We have a lot of work to do on other subjects too. Even though the U.S. is one of the richest industrialized nations, the U.S. has one of the highest rates of infant mortality, poverty, gun violence, divorce, and suicide.
Consumers spend puts about 70% into the economy. As wages go down and good jobs become harder to find then we may see a correction in the market. The rich have to realize that more money needs to be put in the hands of low and middle income fast money-spending consumers, otherwise our economy will never get out of this trough.
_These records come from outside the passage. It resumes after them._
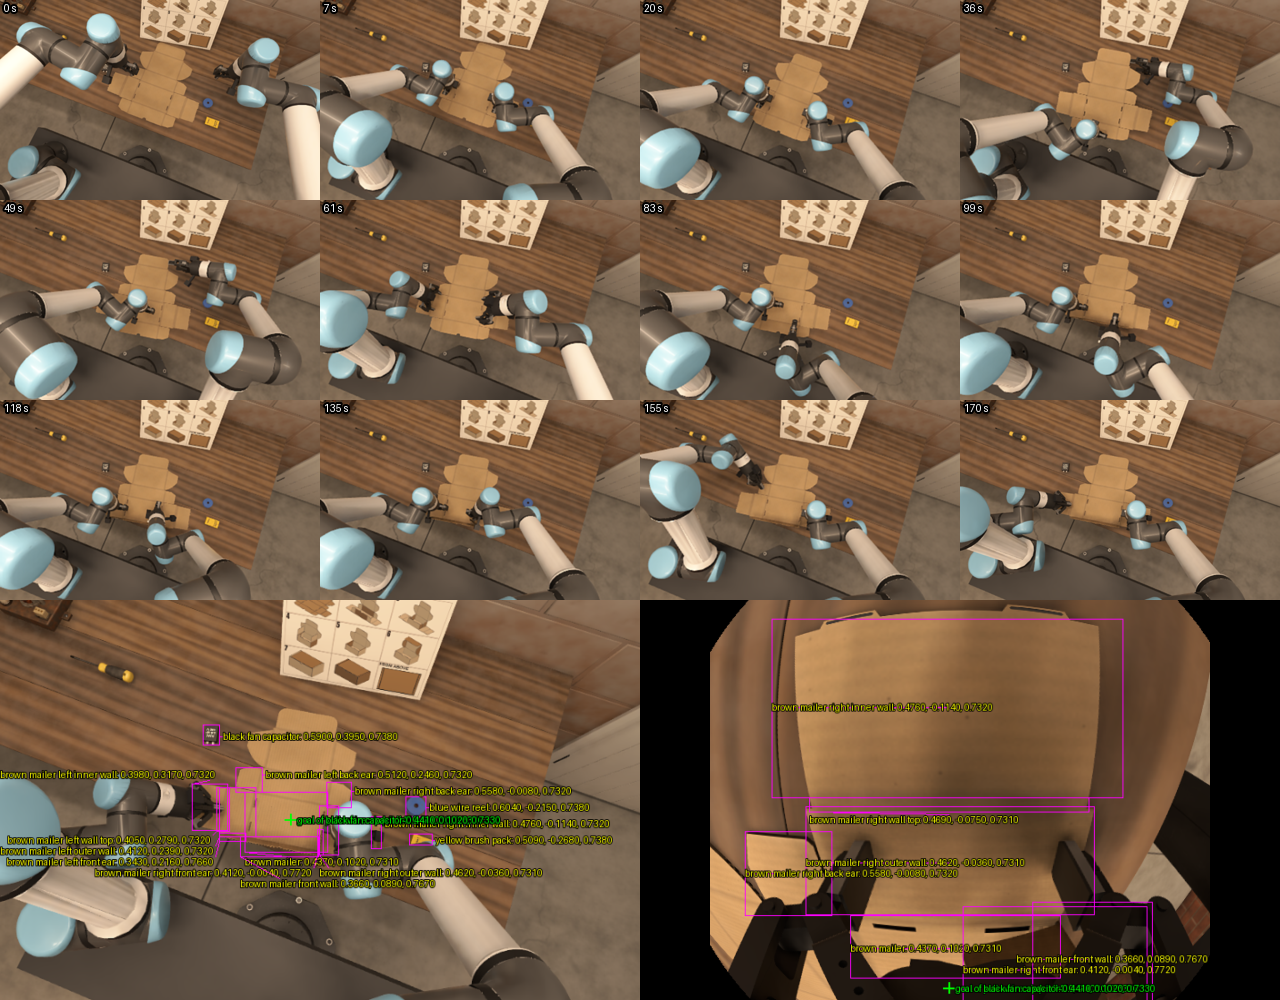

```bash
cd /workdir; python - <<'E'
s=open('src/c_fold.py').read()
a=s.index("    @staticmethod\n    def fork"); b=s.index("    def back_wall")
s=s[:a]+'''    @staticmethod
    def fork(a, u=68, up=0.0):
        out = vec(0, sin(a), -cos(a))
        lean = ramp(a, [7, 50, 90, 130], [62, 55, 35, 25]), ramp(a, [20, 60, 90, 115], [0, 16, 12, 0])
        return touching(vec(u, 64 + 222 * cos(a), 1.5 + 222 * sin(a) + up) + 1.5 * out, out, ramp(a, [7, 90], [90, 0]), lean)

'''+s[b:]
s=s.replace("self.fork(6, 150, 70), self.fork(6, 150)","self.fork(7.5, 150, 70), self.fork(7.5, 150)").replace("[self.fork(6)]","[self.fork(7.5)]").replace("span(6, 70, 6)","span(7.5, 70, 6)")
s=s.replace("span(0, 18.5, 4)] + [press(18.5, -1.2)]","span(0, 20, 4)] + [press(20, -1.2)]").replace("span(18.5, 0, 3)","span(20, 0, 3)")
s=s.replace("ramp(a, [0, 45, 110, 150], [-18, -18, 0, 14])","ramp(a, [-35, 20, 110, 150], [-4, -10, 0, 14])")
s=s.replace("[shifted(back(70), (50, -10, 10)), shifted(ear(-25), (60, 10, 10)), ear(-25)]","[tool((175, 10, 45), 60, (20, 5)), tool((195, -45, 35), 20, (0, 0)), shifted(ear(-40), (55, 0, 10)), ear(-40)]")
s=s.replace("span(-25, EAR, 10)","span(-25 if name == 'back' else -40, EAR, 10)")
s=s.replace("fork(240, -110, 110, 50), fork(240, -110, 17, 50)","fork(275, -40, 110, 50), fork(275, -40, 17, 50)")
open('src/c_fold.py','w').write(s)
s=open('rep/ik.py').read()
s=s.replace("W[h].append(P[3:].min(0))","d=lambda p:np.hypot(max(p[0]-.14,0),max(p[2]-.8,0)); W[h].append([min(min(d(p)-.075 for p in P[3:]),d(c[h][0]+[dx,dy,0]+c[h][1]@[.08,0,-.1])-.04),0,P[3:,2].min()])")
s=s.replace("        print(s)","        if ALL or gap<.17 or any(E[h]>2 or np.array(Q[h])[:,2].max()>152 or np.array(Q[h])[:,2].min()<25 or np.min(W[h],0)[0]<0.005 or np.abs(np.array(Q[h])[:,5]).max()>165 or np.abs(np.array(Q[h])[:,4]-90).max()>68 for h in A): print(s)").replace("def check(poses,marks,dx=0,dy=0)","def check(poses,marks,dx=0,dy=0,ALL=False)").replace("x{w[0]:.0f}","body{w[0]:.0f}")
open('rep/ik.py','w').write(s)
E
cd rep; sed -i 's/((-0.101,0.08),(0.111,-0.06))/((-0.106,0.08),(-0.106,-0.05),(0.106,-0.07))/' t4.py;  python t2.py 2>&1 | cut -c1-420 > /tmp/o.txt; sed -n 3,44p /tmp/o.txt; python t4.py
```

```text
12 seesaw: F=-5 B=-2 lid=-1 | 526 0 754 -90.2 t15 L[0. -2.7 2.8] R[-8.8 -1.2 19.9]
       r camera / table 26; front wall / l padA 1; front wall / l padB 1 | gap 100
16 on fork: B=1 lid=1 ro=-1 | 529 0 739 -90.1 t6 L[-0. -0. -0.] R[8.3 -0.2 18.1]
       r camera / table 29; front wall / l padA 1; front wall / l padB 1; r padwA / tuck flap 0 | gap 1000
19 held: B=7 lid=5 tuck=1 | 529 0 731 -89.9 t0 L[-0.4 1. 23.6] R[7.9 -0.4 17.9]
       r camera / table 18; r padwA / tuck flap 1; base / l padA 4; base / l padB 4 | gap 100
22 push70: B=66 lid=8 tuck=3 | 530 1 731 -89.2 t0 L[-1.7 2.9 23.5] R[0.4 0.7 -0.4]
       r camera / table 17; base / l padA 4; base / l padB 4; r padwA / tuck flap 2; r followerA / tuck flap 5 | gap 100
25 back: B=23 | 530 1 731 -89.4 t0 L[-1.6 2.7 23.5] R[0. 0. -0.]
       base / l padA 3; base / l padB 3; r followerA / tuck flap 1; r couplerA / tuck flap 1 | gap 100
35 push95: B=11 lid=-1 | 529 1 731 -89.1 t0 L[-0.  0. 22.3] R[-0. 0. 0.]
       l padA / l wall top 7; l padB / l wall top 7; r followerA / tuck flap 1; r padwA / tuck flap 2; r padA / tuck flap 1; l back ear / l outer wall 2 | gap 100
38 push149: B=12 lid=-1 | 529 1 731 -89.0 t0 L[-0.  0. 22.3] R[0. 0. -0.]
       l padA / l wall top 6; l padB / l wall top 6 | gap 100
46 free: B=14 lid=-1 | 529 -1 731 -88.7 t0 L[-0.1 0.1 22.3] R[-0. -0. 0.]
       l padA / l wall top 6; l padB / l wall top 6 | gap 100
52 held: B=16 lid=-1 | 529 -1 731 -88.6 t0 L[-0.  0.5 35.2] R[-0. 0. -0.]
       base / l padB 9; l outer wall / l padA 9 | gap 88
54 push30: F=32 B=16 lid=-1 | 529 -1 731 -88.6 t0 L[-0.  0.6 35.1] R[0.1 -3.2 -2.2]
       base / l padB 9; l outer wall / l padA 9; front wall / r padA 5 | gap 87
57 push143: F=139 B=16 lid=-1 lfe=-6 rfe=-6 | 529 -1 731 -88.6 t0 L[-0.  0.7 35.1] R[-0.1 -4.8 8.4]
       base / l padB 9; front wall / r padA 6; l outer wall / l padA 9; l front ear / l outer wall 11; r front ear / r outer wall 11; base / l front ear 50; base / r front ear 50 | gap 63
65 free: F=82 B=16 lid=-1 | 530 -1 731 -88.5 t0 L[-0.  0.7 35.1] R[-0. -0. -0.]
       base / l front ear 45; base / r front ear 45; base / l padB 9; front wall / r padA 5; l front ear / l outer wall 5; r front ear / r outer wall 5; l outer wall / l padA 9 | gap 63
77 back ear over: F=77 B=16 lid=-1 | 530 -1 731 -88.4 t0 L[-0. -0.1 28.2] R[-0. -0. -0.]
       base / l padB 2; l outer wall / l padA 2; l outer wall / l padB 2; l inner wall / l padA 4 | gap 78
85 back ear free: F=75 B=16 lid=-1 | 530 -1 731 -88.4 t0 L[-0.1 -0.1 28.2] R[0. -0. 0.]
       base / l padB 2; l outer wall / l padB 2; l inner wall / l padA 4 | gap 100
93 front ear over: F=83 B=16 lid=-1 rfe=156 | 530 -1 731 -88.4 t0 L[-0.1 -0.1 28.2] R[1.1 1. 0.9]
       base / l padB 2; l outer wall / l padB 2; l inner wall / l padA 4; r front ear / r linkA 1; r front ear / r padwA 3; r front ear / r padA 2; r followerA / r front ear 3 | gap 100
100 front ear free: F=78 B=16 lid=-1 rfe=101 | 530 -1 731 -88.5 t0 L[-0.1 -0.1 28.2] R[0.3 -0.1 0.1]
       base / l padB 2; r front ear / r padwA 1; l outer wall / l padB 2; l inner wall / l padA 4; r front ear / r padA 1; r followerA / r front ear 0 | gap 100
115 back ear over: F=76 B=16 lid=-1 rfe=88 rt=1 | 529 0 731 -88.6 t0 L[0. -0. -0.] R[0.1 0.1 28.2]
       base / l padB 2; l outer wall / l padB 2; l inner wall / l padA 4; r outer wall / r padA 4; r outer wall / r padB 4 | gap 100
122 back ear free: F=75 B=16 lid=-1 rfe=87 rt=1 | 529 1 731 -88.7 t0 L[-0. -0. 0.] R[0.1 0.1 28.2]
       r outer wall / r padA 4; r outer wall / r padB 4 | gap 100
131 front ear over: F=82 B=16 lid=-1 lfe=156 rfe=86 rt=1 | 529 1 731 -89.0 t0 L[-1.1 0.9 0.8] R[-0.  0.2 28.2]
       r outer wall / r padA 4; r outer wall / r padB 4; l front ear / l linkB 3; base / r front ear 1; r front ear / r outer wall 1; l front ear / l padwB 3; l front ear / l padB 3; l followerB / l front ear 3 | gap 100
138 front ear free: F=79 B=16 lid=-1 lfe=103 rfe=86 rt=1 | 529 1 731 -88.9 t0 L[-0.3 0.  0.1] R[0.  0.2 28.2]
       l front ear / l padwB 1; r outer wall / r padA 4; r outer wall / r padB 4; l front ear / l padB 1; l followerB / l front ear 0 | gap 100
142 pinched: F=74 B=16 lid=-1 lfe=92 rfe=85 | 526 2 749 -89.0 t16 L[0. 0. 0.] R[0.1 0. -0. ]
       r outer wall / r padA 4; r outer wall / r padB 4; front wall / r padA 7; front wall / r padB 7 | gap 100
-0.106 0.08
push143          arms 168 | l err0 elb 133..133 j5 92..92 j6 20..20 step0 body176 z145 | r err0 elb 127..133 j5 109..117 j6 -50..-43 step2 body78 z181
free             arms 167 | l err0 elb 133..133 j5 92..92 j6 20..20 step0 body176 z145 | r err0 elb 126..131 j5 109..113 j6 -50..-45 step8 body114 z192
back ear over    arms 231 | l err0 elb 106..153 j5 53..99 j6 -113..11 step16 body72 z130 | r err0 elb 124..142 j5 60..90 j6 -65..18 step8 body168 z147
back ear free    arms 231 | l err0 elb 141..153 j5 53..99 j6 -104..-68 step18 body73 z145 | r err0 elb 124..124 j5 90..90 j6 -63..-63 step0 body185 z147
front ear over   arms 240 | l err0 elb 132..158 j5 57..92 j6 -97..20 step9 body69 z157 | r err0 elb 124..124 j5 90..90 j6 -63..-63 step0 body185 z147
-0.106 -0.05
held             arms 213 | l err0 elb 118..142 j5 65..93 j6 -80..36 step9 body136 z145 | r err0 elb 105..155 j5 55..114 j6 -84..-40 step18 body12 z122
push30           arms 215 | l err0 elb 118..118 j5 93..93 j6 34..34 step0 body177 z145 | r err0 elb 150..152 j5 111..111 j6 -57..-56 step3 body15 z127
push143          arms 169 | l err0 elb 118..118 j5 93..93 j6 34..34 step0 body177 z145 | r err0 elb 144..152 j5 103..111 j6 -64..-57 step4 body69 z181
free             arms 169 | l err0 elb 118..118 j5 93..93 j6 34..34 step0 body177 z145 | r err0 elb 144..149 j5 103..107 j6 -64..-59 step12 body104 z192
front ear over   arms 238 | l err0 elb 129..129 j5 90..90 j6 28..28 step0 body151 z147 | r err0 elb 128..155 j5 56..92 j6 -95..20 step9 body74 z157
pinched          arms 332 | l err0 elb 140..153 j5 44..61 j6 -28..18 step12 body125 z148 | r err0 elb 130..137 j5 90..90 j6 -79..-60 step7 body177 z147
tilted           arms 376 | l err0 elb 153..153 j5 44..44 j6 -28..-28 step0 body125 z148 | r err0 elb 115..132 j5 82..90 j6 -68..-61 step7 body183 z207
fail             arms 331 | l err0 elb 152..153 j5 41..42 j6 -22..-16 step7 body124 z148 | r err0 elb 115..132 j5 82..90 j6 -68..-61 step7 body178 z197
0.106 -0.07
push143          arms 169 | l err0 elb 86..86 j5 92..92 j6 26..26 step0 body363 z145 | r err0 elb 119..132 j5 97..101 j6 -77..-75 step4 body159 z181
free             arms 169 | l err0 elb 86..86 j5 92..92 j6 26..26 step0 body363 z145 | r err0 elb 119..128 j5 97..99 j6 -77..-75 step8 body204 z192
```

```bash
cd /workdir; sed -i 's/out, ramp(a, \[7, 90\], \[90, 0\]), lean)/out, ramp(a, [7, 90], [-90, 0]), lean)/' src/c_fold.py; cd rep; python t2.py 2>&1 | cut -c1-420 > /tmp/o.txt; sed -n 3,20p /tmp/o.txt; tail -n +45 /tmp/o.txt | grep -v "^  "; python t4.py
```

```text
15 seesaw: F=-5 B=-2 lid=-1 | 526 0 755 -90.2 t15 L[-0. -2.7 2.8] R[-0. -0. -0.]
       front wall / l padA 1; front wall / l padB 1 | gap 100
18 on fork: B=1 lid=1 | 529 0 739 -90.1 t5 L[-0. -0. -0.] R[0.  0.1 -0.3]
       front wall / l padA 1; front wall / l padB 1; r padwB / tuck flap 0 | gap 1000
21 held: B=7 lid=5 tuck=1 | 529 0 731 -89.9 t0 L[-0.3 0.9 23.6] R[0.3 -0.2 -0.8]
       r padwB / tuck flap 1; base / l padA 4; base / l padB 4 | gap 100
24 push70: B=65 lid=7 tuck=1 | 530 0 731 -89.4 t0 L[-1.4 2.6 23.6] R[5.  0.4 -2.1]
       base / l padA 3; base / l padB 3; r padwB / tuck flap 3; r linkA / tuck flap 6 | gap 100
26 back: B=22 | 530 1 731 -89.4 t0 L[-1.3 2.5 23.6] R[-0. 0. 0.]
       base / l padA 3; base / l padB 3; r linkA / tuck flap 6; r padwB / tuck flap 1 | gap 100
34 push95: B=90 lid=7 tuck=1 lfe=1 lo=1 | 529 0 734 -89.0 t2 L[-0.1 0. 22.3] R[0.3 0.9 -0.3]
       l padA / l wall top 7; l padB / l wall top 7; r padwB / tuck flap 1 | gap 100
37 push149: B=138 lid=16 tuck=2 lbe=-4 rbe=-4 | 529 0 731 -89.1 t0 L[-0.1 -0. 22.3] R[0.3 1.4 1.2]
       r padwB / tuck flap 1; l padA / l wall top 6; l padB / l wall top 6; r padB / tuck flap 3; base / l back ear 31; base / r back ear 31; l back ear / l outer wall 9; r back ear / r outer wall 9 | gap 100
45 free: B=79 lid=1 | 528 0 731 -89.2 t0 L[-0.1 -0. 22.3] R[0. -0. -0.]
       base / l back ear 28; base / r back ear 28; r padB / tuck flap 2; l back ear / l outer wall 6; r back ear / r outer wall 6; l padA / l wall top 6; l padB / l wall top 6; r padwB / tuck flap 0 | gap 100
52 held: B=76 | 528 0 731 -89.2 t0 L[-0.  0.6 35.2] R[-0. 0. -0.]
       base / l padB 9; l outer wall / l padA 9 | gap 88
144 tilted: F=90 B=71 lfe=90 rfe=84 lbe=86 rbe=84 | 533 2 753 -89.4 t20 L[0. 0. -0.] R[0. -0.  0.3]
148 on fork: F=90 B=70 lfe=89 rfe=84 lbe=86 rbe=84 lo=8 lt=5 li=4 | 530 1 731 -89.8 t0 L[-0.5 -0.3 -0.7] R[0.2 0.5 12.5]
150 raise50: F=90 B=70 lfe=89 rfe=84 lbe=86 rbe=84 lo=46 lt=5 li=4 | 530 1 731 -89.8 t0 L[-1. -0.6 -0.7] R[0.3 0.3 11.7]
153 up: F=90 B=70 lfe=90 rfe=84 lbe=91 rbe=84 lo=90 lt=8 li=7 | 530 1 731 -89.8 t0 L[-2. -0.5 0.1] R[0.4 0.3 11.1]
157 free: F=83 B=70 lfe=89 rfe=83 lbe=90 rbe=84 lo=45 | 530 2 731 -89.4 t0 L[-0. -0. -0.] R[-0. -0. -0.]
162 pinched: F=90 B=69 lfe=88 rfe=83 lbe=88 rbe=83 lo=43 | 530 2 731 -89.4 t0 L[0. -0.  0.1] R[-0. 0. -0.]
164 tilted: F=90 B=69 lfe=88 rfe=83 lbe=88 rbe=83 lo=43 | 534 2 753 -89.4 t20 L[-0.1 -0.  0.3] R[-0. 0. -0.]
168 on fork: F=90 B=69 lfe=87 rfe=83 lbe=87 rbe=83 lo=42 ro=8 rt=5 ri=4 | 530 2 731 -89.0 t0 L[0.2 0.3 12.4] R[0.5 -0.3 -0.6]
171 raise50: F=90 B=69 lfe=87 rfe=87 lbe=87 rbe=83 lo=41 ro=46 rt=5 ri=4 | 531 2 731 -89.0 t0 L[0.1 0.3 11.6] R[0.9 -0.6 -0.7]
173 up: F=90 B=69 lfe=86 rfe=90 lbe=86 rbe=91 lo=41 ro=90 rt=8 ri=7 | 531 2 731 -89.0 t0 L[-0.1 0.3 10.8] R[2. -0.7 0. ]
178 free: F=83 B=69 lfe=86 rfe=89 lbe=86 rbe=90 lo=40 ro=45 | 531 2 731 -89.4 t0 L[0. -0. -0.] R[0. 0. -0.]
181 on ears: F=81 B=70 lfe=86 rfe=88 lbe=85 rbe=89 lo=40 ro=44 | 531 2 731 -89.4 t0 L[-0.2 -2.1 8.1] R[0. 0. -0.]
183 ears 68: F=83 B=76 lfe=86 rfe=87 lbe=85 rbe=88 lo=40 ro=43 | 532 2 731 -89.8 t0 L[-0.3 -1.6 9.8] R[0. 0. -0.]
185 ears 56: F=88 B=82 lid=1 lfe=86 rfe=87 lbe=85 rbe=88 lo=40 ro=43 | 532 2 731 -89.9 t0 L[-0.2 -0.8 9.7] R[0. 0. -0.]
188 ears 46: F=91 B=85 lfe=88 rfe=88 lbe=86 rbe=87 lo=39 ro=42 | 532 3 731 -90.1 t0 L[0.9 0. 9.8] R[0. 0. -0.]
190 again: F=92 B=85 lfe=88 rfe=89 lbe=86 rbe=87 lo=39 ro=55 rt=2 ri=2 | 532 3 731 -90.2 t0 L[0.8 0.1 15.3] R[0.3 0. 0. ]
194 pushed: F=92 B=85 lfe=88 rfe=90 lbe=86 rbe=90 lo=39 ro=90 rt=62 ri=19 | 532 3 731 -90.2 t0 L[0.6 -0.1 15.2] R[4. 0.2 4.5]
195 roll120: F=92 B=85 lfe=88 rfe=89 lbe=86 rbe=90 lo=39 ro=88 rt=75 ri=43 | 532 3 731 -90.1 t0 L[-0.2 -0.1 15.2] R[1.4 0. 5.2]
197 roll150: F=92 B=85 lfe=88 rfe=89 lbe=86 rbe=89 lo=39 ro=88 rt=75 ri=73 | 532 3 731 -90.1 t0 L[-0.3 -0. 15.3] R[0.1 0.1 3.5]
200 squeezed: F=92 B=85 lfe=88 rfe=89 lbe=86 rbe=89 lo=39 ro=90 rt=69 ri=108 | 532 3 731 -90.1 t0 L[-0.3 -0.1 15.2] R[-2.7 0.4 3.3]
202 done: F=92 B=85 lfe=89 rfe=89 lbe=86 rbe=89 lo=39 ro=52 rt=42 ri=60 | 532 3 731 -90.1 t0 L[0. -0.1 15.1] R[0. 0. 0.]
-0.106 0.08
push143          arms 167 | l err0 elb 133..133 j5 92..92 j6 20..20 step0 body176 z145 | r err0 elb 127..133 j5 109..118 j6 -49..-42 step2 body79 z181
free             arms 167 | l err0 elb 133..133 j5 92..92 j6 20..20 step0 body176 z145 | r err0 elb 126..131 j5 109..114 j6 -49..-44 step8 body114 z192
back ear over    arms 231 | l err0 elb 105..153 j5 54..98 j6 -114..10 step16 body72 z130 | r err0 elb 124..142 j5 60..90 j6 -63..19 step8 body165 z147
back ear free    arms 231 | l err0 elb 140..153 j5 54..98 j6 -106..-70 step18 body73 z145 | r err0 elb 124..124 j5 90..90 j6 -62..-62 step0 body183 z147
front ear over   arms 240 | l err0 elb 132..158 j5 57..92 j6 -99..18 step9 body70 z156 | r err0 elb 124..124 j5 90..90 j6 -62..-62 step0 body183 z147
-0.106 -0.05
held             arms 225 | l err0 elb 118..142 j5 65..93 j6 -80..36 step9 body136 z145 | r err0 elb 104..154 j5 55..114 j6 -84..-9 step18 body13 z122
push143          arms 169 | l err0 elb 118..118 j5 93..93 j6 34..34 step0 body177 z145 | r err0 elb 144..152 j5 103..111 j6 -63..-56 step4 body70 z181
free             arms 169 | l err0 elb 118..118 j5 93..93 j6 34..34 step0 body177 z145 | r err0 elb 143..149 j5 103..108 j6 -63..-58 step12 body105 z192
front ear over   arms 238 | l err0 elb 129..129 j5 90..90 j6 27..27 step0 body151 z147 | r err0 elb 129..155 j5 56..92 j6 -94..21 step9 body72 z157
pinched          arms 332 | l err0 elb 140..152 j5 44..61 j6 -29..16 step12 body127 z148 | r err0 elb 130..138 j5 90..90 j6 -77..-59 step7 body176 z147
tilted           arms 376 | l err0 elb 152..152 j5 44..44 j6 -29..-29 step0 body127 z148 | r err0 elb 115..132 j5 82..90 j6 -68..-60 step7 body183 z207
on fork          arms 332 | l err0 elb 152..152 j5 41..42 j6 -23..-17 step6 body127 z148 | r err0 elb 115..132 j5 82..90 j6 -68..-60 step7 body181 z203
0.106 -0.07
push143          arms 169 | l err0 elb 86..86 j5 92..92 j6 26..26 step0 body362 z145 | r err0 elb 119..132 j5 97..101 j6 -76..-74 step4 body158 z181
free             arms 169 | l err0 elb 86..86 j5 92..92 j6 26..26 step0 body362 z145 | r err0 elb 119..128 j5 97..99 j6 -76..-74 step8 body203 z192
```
Retirement accounts have lost $2 trillion in the past 15 months - and some politicians were touting being able to put money in the stock market. Yipes. As we all can see it was a risky proposition since who knows when this market will even out. This cycle may stay down and may not go up for a long time during a time when baby boomers are entering retirement.
As far as politics, I'm an independent. I like and dislike parts of each party. I've seen too many people get tunnel vision and not see anything wrong in their party and that affects their good judgement. I'll have to look into the Whig party. Perhaps they fall more in line with my thinking...plus it sounds cool.